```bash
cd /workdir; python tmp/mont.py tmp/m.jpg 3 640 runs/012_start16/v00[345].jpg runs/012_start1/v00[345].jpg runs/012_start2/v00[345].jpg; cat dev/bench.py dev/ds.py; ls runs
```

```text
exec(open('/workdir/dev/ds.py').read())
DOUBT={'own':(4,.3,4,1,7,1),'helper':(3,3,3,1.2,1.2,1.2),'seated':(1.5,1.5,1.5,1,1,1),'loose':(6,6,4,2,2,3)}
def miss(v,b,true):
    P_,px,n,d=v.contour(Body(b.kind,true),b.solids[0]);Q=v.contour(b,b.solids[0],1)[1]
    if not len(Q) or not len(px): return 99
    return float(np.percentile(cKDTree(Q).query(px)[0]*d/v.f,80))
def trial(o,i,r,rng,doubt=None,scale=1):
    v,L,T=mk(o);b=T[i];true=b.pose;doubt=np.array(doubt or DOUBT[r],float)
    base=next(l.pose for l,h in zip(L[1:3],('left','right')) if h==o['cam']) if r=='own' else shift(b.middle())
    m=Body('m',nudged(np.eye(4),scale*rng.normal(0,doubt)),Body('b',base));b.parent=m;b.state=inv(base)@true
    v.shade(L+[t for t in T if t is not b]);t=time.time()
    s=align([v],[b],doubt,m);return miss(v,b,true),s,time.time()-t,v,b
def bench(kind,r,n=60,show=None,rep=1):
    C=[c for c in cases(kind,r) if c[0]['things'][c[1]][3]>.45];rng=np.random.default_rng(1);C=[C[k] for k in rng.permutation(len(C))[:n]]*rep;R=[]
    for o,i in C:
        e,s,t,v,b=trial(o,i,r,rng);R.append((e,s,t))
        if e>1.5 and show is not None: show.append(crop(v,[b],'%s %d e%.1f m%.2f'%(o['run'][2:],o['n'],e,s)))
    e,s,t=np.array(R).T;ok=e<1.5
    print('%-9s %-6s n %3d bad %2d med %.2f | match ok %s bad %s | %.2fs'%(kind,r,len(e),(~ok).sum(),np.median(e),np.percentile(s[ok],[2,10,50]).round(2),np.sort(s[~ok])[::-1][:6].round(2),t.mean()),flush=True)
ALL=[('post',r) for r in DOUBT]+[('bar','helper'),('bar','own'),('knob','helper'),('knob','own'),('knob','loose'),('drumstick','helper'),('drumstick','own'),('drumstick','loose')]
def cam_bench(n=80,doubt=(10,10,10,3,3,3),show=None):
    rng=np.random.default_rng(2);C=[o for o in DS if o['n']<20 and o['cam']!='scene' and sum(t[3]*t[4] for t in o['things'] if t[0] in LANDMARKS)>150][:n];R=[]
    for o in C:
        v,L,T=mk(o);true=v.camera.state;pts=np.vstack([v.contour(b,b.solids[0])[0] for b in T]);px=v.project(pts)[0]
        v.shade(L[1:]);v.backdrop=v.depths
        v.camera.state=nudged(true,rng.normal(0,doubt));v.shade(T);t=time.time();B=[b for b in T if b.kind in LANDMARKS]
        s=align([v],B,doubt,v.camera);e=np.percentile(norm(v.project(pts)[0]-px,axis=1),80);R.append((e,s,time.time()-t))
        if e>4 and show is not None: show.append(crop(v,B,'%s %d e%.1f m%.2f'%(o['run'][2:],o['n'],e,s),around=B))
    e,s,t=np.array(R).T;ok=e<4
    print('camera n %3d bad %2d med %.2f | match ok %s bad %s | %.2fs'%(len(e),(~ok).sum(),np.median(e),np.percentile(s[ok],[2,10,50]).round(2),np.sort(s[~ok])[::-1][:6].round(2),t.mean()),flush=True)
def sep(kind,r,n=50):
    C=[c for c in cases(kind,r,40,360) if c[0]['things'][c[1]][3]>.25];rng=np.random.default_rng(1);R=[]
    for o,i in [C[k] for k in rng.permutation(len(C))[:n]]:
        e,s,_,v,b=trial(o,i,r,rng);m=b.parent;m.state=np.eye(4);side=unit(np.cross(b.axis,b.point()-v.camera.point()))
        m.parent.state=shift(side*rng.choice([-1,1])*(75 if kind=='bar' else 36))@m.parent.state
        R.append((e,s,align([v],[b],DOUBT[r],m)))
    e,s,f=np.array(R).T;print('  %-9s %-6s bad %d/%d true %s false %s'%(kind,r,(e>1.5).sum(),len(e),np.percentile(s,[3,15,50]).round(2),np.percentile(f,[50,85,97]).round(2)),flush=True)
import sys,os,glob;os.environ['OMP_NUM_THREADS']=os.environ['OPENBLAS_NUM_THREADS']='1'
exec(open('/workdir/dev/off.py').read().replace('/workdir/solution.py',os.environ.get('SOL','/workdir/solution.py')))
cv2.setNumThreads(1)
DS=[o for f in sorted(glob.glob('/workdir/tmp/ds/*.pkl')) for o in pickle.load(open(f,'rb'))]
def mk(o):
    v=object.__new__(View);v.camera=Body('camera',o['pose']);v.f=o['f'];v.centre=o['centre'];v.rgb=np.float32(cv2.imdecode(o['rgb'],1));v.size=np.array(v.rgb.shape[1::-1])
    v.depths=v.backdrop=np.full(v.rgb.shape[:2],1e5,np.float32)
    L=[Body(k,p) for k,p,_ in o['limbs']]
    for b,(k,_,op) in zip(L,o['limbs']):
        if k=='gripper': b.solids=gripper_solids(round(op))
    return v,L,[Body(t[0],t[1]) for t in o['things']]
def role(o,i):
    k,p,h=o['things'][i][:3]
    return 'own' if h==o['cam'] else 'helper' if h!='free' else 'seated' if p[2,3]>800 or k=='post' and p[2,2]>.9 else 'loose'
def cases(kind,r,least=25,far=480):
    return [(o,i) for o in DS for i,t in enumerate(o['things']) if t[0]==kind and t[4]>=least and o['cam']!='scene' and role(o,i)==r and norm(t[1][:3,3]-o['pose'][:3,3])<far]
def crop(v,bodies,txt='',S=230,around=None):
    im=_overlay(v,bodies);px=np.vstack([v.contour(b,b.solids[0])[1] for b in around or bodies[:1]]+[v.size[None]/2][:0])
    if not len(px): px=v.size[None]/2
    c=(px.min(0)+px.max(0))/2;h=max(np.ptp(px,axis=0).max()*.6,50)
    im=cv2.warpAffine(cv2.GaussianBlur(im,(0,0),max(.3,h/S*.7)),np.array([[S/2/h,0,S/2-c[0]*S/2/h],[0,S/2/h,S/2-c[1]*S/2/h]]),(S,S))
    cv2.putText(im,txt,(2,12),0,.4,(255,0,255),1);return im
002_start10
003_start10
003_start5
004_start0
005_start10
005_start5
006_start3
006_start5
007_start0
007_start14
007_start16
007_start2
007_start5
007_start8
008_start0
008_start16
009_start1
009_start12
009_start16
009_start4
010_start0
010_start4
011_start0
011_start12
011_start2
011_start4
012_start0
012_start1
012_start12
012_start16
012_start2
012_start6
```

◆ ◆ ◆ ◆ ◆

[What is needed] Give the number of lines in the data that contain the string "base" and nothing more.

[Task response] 2